Don’t wait to have your voice heard. Make your voice heard NOW.


Attention all residents of the City of Lake Worth.

And everyone else in South Florida concerned about truck and train traffic too.

Tell your elected leaders you support the US 27 Multimodal Corridor.


Why?


Are you tired of all that tractor trailer freight traffic on I-95? Huge trucks heading north and south twenty-four hours a day, seven days a week, month after month and year after year?

Don’t you wish those trucks had another route?

Don’t you wish there was another way for freight train traffic to haul goods north and south? Empty and full cars of hazardous materials and raw materials and train car after train car of new and used cars for people, many of whom will end up on I-95 creating even more traffic with all those big trucks?

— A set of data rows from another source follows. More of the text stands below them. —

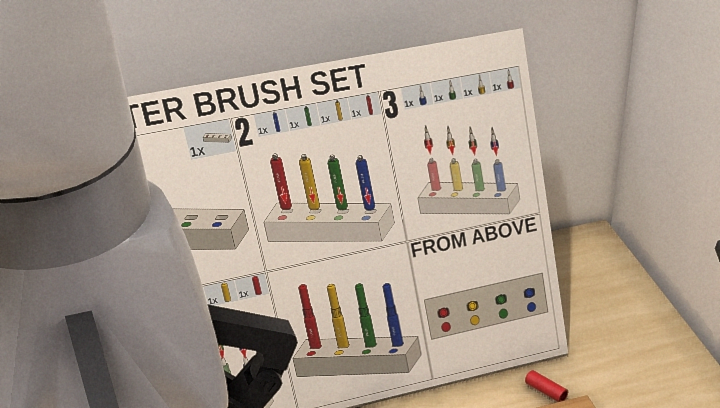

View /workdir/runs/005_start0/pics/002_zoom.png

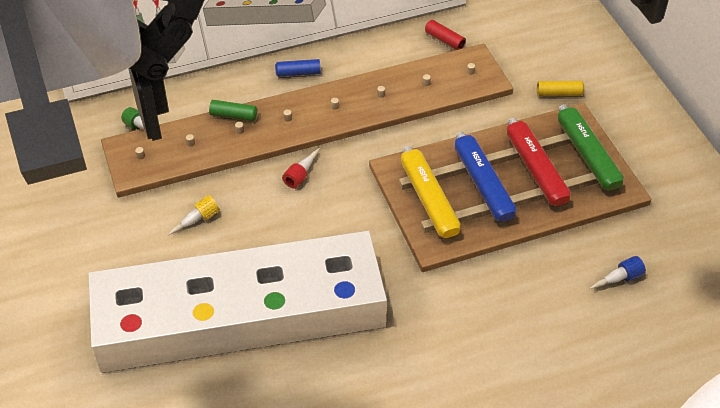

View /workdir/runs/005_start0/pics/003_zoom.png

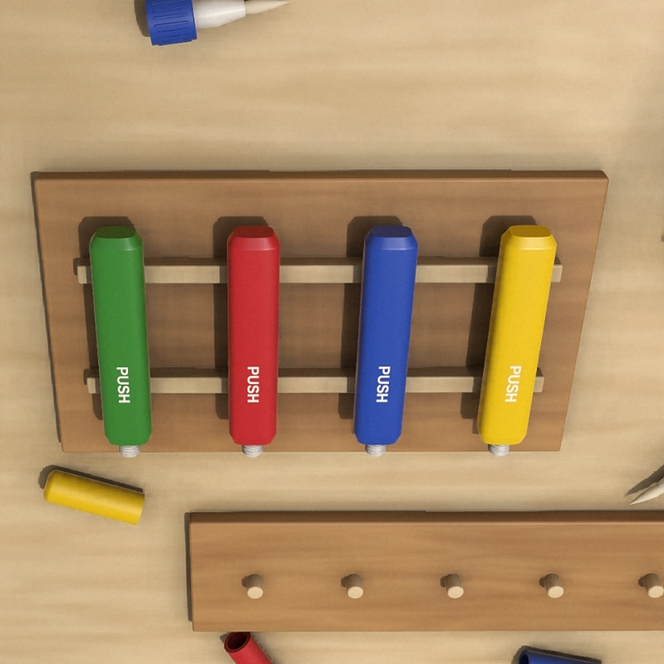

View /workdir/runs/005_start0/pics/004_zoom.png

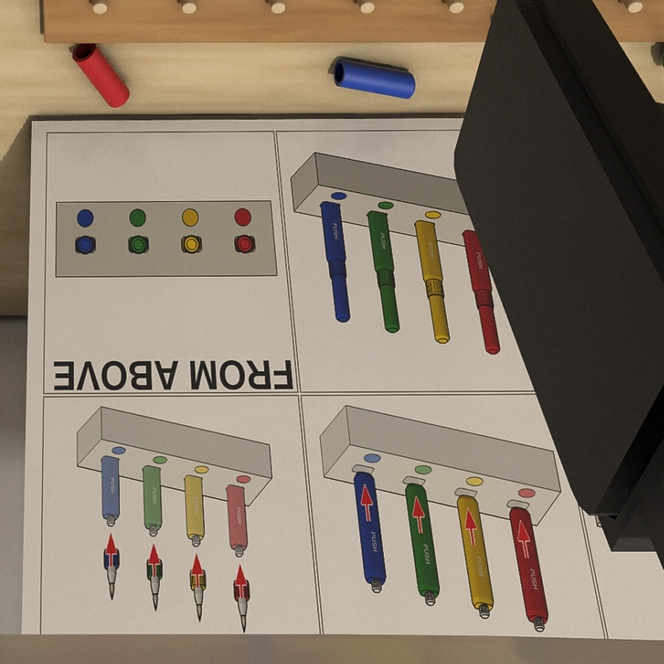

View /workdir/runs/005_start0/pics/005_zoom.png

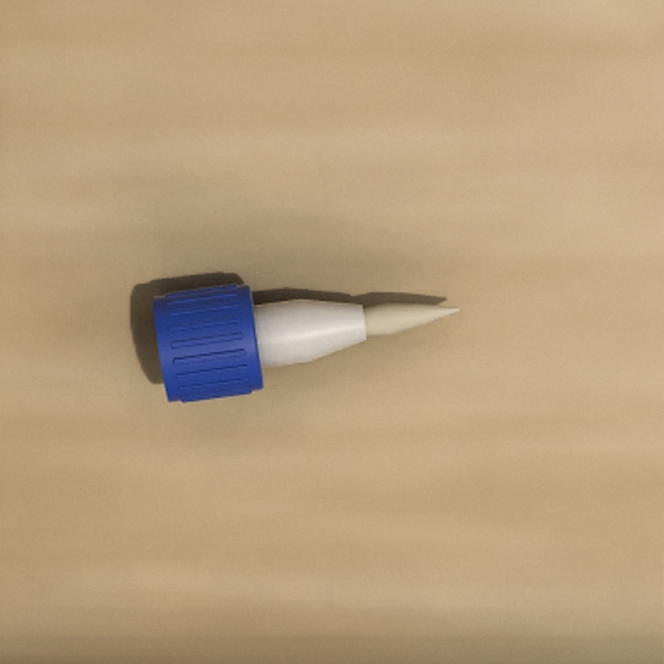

What if I told you there was a solution
on the horizon?


And what can you do to make this
solution a reality?


If you live in the City of Lake Worth next week you can start by contacting your LOCAL elected officials, and for everyone else in Palm Beach County your County elected officials, and then later your elected officials up in Tallahassee and those up in Washington, D.C. too.


The US 27 Multimodal Corridor:

Click on map to enlarge (see legend below).

Moving truck and train traffic west: West of I-95. West of the Florida Turnpike. West of Florida East Coast (FEC) railroad. West of CSX tracks.

To learn more about this project that will improve your life dramatically click on this link. If you see or talk to an elected official today, tomorrow or next week remember to say this: “I support the US 27 Multimodal Corridor!”


Legend. The map above is by Regional
Planning Council (RPC):

  • Furthest south is South Florida RPC.
  • To the north starting with Palm Beach County is Treasure Coast RPC.
  • West of Lake Okeechobee is Southwest Florida RPC.
  • North of Lake Okeechobee is Central Florida RPC.
  • At top of map is East Central Florida RPC.

Question: If there was $1.5B in public funds available for a project here in South Florida. . .


Map of the South Florida Water Management District (SFWMD):

What do you support in Palm Beach County? Moving freight traffic west from the coast or constructing a new reservoir to the south of Lake Okeechobee? With limited State and Federal funding available this is a very serious public policy debate.